All-or-none Response: Phenomenon in which a muscle fiber contracts completely when exposed to a threshold stimulus, or not at all. When a skeletal muscle is stimulated to contract by a motor neuron a minimum amount of stimulus is needed to start the process of muscle contraction.
This minimum amount of stimulus is called the threshold stimulus and results in an action potential. Once this threshold signal is released, a muscle cell contracts completely. A muscle cell never contracts partially.
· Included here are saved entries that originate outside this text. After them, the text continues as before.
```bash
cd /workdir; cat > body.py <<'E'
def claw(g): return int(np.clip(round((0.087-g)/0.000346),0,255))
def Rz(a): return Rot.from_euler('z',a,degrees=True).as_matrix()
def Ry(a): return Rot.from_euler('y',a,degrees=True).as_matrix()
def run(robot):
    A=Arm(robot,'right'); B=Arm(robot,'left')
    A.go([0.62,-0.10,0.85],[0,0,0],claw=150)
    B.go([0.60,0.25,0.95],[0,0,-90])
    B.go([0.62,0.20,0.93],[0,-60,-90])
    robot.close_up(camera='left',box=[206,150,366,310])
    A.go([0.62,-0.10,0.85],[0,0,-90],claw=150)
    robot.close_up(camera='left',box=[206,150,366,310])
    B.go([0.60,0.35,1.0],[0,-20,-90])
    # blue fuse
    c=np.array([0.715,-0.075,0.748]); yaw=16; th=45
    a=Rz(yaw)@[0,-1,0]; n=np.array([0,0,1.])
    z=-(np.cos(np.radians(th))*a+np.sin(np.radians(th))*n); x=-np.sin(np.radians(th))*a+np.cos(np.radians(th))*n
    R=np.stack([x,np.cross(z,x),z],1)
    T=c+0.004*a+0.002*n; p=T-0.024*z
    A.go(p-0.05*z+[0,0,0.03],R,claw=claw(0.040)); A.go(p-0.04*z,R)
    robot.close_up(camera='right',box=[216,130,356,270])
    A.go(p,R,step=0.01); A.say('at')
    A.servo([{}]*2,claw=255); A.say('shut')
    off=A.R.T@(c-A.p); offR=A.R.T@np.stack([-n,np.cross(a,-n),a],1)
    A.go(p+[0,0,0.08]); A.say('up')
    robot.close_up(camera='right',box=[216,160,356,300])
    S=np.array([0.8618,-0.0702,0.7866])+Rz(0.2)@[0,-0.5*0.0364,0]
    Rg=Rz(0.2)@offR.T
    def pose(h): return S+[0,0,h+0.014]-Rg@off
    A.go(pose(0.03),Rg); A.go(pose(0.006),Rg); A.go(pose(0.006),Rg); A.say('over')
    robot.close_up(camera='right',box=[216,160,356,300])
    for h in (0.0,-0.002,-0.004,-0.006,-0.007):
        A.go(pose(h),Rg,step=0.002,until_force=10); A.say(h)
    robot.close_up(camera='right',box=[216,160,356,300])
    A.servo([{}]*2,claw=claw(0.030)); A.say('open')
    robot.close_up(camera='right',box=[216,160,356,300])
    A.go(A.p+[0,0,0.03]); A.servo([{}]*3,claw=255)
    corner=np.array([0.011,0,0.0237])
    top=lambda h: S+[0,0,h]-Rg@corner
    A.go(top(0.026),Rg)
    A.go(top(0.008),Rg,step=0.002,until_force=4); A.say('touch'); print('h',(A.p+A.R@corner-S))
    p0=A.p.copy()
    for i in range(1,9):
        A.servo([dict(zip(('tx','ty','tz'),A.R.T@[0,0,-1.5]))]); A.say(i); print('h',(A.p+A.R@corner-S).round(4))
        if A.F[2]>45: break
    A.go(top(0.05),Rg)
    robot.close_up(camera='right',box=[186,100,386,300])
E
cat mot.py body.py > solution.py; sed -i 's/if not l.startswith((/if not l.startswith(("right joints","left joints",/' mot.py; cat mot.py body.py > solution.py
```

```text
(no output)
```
Once the stimulus reaches the depolarization threshold, the muscle membrane depolarizes and the cell (fiber) contracts.
The all or none response is the same for nerves cells, where if a threshold stimulus for depolarization is reached, the membrane depolarizes. Any increase in the intensity of the stimulus does not result in a greater response. Either a muscle or nerve cell depolarizes completely or not at all..so "all" or "none at all". In this way, a muscle fiber always contracts maximally, even if the contraction is initiated by a large electrical shock rather than a motor neuron signal..the contraction is the same intensity, either maximal or nonexistent.
A motor neuron and the muscle fibers it controls is called a "motor unit". Even though a motor unit, when a threshold is reached, contracts maximally this does not keep the body from controlling the strength of its various movements. Instead of the intensity of the contraction of individual motor units changing in response to different needs, it is the number of motor units firing at any one time that controls the strength of the response. One motor unit may be stimulated when one is picking up a pencil or pen, and hundreds when one is picking up a heavy dumbbell. Thus, muscle effort is regulated by this graded response or orderly muscle recruitment.